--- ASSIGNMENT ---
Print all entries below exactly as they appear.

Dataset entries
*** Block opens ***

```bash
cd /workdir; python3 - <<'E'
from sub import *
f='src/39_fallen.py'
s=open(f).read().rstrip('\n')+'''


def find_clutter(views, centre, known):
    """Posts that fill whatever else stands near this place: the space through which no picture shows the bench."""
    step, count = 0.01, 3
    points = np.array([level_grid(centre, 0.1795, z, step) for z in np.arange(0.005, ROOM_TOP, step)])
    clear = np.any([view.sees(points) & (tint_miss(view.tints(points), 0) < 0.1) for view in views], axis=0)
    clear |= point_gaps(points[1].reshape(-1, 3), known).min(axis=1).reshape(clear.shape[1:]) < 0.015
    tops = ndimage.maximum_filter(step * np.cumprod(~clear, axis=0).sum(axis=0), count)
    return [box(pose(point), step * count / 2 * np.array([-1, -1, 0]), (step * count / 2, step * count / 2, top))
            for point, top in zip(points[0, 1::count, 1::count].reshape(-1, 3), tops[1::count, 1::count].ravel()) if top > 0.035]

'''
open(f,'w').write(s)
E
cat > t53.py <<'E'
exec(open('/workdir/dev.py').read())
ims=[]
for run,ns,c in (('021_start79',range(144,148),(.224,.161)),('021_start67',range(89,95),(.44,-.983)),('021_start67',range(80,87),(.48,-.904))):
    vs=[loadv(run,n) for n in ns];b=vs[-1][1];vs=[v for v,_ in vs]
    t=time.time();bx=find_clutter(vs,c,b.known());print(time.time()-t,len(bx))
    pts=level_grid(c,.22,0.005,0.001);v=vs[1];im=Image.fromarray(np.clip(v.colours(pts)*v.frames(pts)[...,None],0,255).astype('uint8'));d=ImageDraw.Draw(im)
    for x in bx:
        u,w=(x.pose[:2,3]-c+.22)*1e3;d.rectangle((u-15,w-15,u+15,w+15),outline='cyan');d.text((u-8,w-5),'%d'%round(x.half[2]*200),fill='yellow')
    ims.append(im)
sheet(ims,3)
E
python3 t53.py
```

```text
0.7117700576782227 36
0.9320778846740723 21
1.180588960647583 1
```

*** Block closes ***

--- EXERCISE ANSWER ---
```bash
cd /workdir; python3 - <<'E'
from sub import *
f='src/39_fallen.py'
s=open(f).read().rstrip('\n')+'''


def find_clutter(views, centre, known):
    """Posts that fill whatever else stands near this place: the space through which no picture shows the bench."""
    step, count = 0.01, 3
    points = np.array([level_grid(centre, 0.1795, z, step) for z in np.arange(0.005, ROOM_TOP, step)])
    clear = np.any([view.sees(points) & (tint_miss(view.tints(points), 0) < 0.1) for view in views], axis=0)
    clear |= point_gaps(points[1].reshape(-1, 3), known).min(axis=1).reshape(clear.shape[1:]) < 0.015
    tops = ndimage.maximum_filter(step * np.cumprod(~clear, axis=0).sum(axis=0), count)
    return [box(pose(point), step * count / 2 * np.array([-1, -1, 0]), (step * count / 2, step * count / 2, top))
            for point, top in zip(points[0, 1::count, 1::count].reshape(-1, 3), tops[1::count, 1::count].ravel()) if top > 0.035]

'''
open(f,'w').write(s)
E
cat > t53.py <<'E'
exec(open('/workdir/dev.py').read())
ims=[]
for run,ns,c in (('021_start79',range(144,148),(.224,.161)),('021_start67',range(89,95),(.44,-.983)),('021_start67',range(80,87),(.48,-.904))):
    vs=[loadv(run,n) for n in ns];b=vs[-1][1];vs=[v for v,_ in vs]
    t=time.time();bx=find_clutter(vs,c,b.known());print(time.time()-t,len(bx))
    pts=level_grid(c,.22,0.005,0.001);v=vs[1];im=Image.fromarray(np.clip(v.colours(pts)*v.frames(pts)[...,None],0,255).astype('uint8'));d=ImageDraw.Draw(im)
    for x in bx:
        u,w=(x.pose[:2,3]-c+.22)*1e3;d.rectangle((u-15,w-15,u+15,w+15),outline='cyan');d.text((u-8,w-5),'%d'%round(x.half[2]*200),fill='yellow')
    ims.append(im)
sheet(ims,3)
E
python3 t53.py
```

```text
0.7117700576782227 36
0.9320778846740723 21
1.180588960647583 1
```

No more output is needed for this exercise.